A Purolator truck drives by the living room window 

as you listen to Sam Rivers’ Involution and expect a parcel, 

expect it to contain a dehumidifier.  UV index reads 9/10 

and a heat warning is in effect.  Blinds are drawn, windows shut  

and you’ve been watching the drama of leaves 

fluttering in the breeze 

reflected on the grey wall 

as you work out 

how to translate 

certain key phrases.

You’re waiting for the delivery of a parcel, a dehumidifier 

and your dress is magenta, clinging to your damp skin 

as you translate certain key phrases 

in the book you find impossible to finish,  

the phrase about obsessively tracing hands 

across the new and old decomposing walls 

sitting still in the white space of a room 

listening obsessively to the rollicking riffs 

of Rivers’ Involution.

Key phrases in the evolution of the tenor saxophone, 

subtracting oneself from death 

like engraving in white-on-black 

the risk of a window. 

Camera obscura.

            How do we see, exactly?  

Listen.

            Heat rises from her middle like frothy magenta foam 

on a strawberry milkshake, and she dreams 

of fording a river on a steamy night in June,

her blue pencil scrolls, pacing, spacing the words, 

the meanings trailing with the ease of jazzic fluidity, 

horns, percussion, heat, voices, 

the apparent free flow of highly stylized phrases

those of the conversation

those of the hushed 

lush conversation 

when you tell me the events,  the dates,  the places,   the spaces 

you last heard music like this.

            The record ends in the shimmering shade 

            of the living room where the sun lingers 

            like the risk of a door opening onto the street 

            where a crowd rears its head and no one hears 

            the roar of the rivers that scream underground 

            day in day out, as potholes creak

            under the weight of ambulances.

HOW TO QUIT SMOKING

HOW TO QUIT SMOKING

Karen Ocana

                                                                                                                                                                            Dear one, 

Have you ever wondered which came first,

the poem or the letter? 

                                                                                                                                                                            I cycle to the canal to meet you —

you, who still smoke half a packet a day;

(We met at a poetry reading five years ago

among books and fine speakers with so much to say.)

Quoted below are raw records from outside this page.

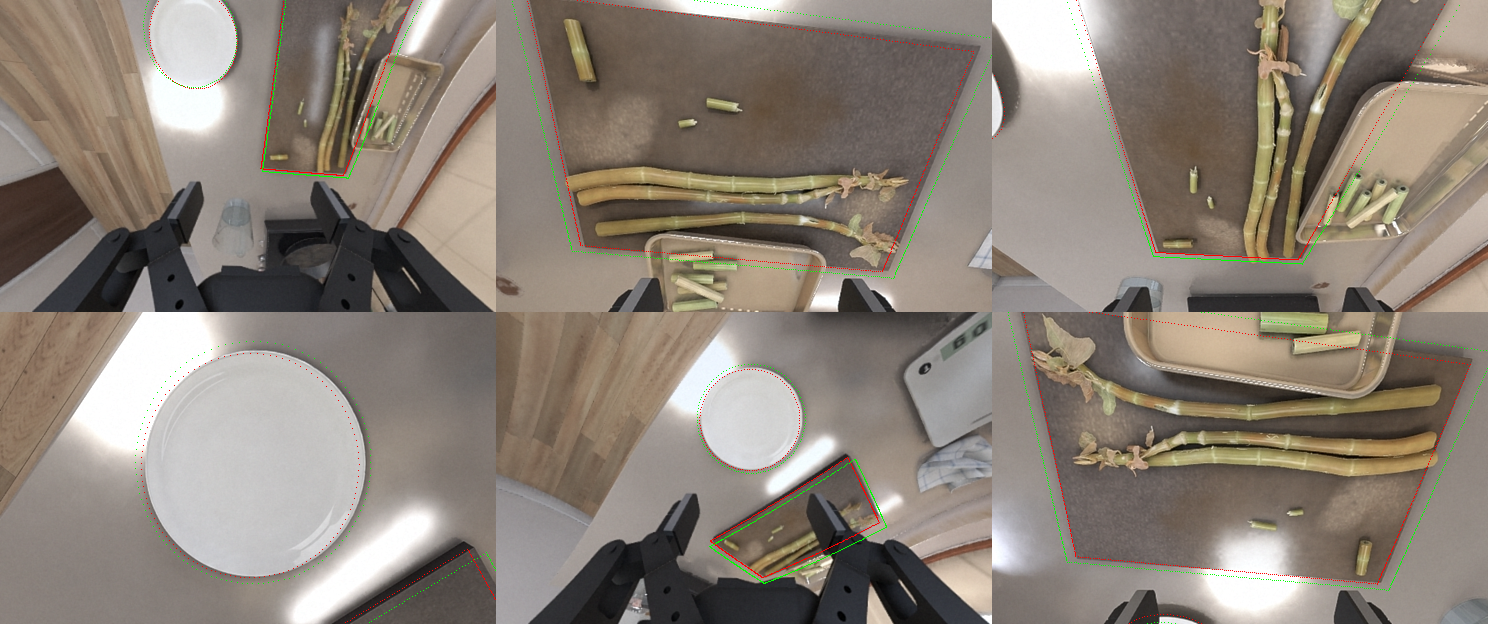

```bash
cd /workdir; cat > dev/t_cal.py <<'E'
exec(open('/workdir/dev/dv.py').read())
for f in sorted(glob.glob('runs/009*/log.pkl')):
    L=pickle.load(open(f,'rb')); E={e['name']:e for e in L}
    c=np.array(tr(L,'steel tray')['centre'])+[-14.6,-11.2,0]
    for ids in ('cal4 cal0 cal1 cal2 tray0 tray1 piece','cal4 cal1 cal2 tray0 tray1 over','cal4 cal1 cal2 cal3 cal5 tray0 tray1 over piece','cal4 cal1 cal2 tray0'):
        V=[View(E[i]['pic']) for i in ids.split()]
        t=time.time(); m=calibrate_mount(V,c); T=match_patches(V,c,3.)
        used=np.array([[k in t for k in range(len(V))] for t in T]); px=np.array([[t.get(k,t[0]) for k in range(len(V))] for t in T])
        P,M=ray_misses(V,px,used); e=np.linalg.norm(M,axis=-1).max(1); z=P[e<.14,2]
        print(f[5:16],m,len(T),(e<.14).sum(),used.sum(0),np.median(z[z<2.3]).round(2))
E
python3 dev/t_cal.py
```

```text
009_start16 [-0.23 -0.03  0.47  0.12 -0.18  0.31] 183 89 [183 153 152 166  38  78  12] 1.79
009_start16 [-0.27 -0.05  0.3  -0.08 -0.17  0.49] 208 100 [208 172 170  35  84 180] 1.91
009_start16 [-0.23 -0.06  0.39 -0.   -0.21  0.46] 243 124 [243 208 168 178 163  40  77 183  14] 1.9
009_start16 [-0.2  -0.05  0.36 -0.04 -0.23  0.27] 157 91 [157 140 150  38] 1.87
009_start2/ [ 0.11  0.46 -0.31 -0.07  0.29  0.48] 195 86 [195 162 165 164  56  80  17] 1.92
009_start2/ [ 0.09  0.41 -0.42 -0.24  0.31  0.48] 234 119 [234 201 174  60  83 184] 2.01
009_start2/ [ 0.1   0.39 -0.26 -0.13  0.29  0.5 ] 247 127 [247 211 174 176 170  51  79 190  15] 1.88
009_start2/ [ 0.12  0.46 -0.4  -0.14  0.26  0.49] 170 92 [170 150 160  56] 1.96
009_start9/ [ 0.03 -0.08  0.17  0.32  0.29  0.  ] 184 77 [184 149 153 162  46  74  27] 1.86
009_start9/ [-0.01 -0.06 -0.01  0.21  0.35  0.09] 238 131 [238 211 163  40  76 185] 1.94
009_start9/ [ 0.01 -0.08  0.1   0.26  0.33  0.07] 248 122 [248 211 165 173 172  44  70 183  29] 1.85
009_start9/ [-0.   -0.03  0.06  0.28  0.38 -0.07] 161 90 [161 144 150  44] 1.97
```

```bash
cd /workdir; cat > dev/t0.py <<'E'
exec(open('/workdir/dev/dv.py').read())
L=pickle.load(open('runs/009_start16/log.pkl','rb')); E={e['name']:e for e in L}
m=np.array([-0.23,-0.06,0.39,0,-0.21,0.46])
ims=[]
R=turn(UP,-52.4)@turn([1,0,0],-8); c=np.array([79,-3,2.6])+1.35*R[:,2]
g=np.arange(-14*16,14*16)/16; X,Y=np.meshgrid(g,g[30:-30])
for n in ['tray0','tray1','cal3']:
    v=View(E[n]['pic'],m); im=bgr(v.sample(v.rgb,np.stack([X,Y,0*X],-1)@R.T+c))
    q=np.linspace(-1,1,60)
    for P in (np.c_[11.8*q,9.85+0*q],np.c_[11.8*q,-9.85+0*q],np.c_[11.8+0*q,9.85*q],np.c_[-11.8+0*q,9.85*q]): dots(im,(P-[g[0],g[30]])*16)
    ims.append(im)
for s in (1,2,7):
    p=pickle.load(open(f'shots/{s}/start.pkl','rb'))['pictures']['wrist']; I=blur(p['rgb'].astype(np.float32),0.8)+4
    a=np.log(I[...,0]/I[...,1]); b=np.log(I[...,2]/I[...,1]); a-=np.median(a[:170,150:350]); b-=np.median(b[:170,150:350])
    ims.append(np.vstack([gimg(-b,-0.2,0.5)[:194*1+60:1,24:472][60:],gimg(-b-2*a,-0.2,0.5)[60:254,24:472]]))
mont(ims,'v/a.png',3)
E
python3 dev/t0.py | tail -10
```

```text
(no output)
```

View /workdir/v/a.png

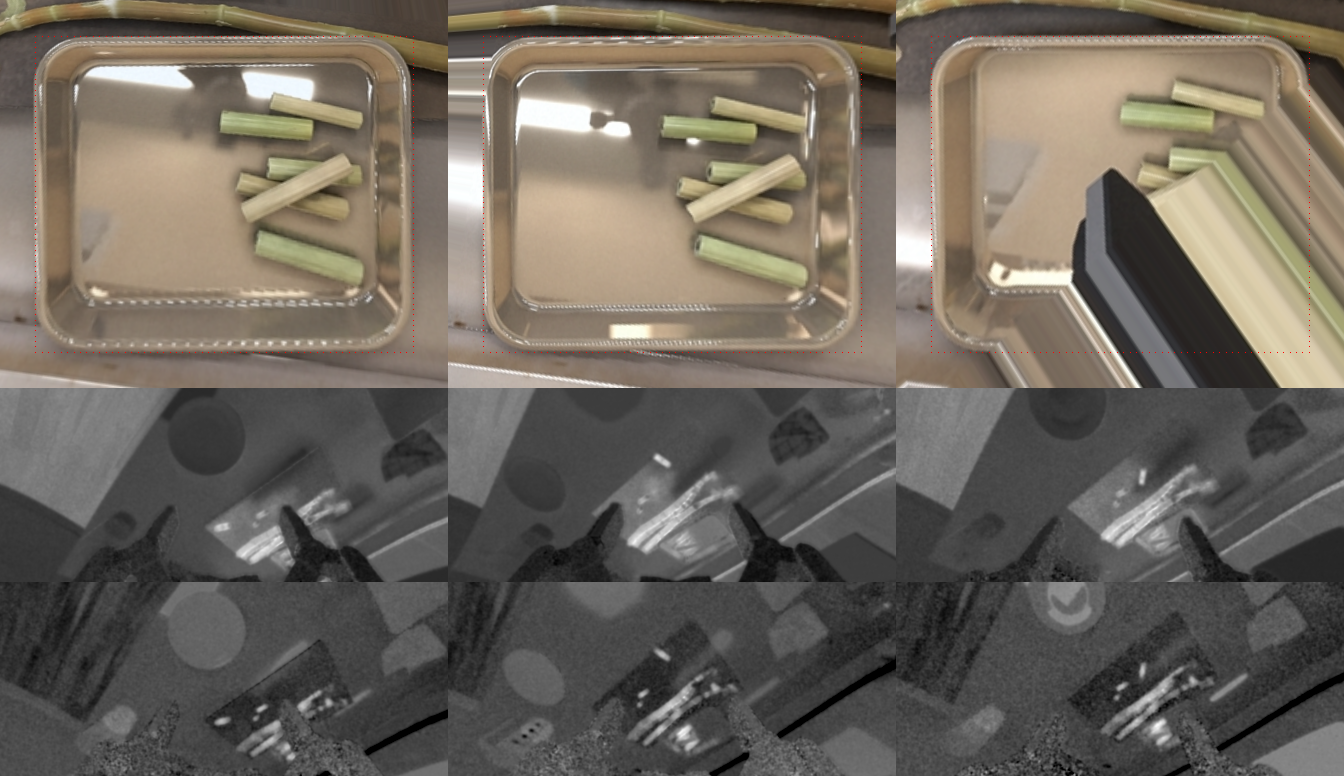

                                                                                                                                                                            We saunter and speak but rarely in iambics

more rarely still in swishy hexameters

at best in blank verse, citing common parame-

ters, our aches and our nagging pains emblems 

of the strained life we lead in a metropolis,

with deaths in the thousands from

this novel coronavirus;

How the people we love we don’t see anymore

How friends have left and we’re tempted to flee

How chain-smoking was only recently banished

When ‘twas once the source of grace notes such as 

            these:

                                                                                                                                                                             Du feu s’il-vous-plait

             Haben Sie Feuer, bitte

                        Baby won’t you light my, um, cigarette?

                                                                                                                                                                             A writer we both admire once wrote

A poem called How to Quit Smoking

Where Felicity, smitten with Fred

Punches Bob in the gob, I’m just joking.

                                                                                                                                                                            It’s a poem wherein, as you know, the rhythm flows along quite unencumbered by rhyme scheme, in no way or shape bending to preconceived pattern, balanced on the triple knife edge of pathos, irony and delirium, along which it tiptoes acrobatically, following lyric chords strung invisibly like tight-ropes within our cerebral cortex, upon which stories of love and loss leap and pirouette…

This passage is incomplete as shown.